I wonder how many accidents will be caused, or claimed to have been caused, by drivers distracted by the sculpture. How many drivers will not see or have a chance to appreciate Mr. Silver’s art because they are focused on surviving their encounter with the roundabout?

Might I suggest that, rather than straining their arms patting themselves on the back for the $5 million ‘saved’, it would have been better to have invested the ‘savings’ making the roundabouts more travelable rather than leaving them in their current ‘accidents waiting to happen’ state.

But then making sensible investments in the basic operating infrastructure (roads, water etc.) of Abbotsford has never been of interest to council. Vanity projects – Yes. Nuts and bolts infrastructure and maintenance – No.

FVRD – Abbotsford Council is that desperate for Cash to waste?

“Getting good value for money [for taxpayers] is our number one priority.”

When Abbotsford’s city council is looking for an excuse to do something it wants (close Matsqui pool, leave the FVRD) council is all about saving or getting value for taxpayer’s money BUT when it is an expensive boondoggle they want to squander taxpayer’s money on (buy wealthy, well-connected businessmen a professional hockey team, provide multi-million dollar operating subsidies for an arena for the team to play in, build an (practically) unused $1.4+ million dollar scraggly garden) value for money or saving taxpayers money is not a consideration.
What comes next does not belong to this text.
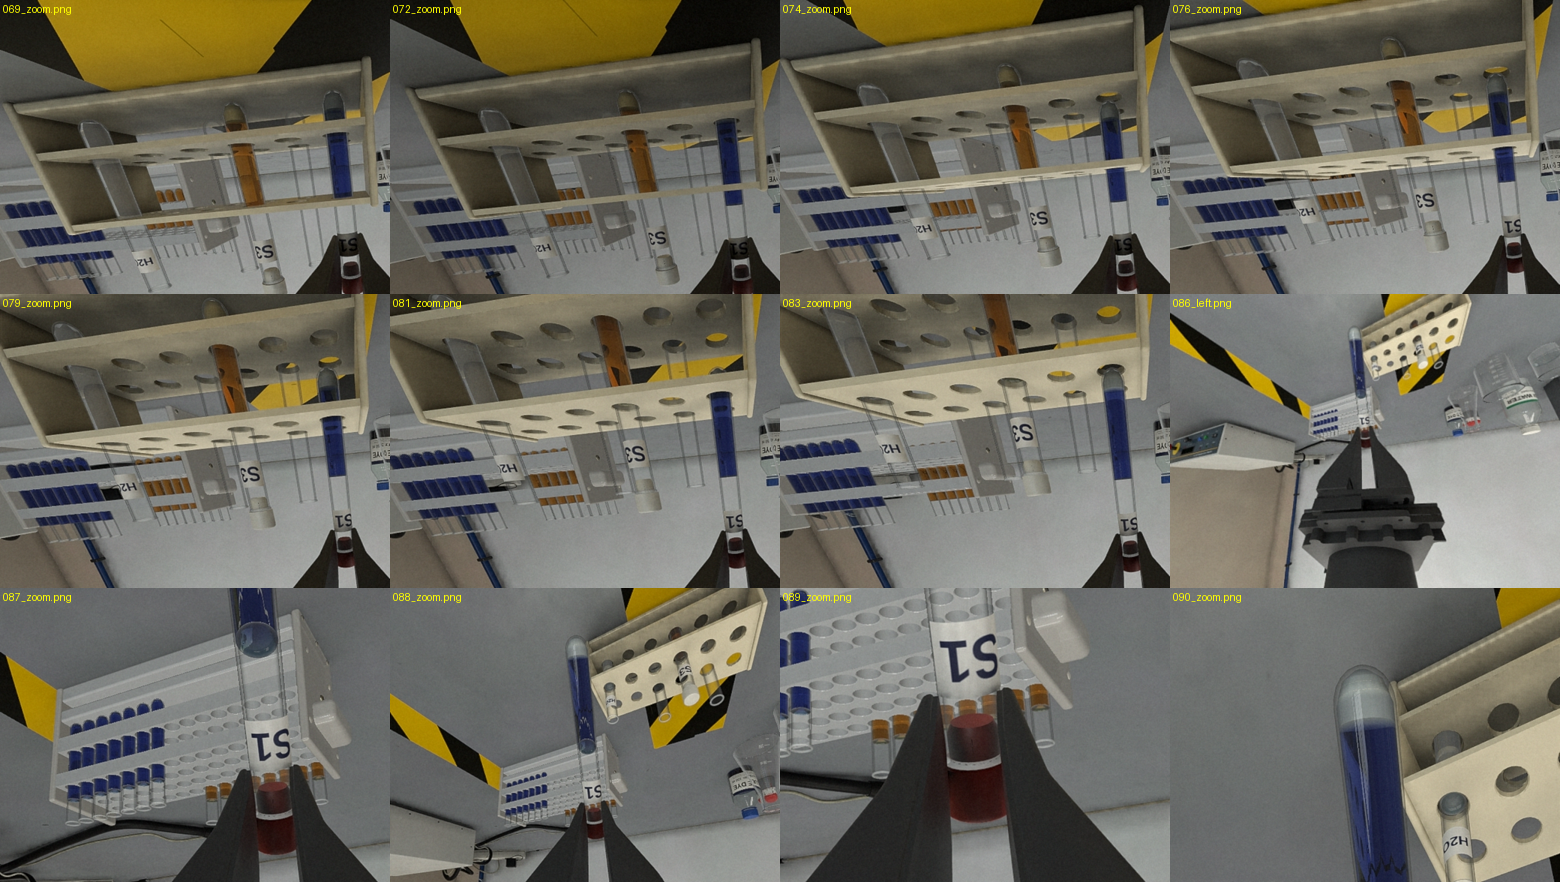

Given the mayor and councillors comments on leaving the FVRD and their decisions over recent years that led up to this year’s decision to close Matsqui pool, one is led to suspect they don’t have a solid grasp of the concept of value. Whether that is true or not, it is clear from councils decisions on Matsqui pool that council’s concept of value is quite different from that of the taxpayers of Abbotsford.

Value is not strictly a dollars in equals a dollars out thing. One of the reasons for being in the FVRD is to stay out of the clutches of Translink and its gas and parking stall taxes. I suspect most taxpayers would consider this a very valuable benefit of FVRD membership. There are numerous other ‘values’ I can think of that Abbotsford receives for being a member of the FVRD, not the least of which is good relations with the neighbours.

But the real reason that wise municipal politicians do not want to open the can of worms that comes with dollars in must equal dollars out is that, while at a municipal property tax level the rural areas (and smaller communities) put in less dollars that the larger municipalities, at provincial and federal tax levels the rural (and smaller communities) put in far more dollars than they receive back – dollars that flow to the larger municipalities.

Following councils dollars in must equal dollars out philosophy you would end up with decisions that, while typical of Abbotsford councils decision making, are not astute, wise or necessarily rational.

Under dollars in equal dollars out our new REGIONAL hospital could have been built in Yarrow because it is far easier to balance dollars in with dollars out using large cost projects.

Or a more likely scenario is the hospital gets built in Abbotsford but the city gets no federal or provincial dollars for the new highway interchanges or other projects until it has put enough dollars in to get any dollars out. Although given the interchanges Abbotsford ended up with……not having money from the province and federal governments to build the new interchanges and being left with the old interchanges may not have been a bad thing.

Be that as it may, the funding mayhem that would arise from following councils dollars in must equal dollars out philosophy is why politicians with any common sense wisely avoid opening the can of worms that comes with dollars in must equal dollars out.

That is the problem with focusing on narrow wants – you fail to see the overarching reality. Like a mouse focused on the cheese you miss the presence of the trap until it delivers a painful, or fatal, reminder of its presence.

And while there is nothing wrong with the municipalities in the FVRD wanting their taxpayers money spent wisely and efficiently, it is highly ironic – nay, the height of hypocrisy – for Abbotsford’s council to be complaining about the way Abbotsford taxpayer dollars are being spent by the FVRD in light of their profligate spending of Abbotsford taxpayer’s dollars.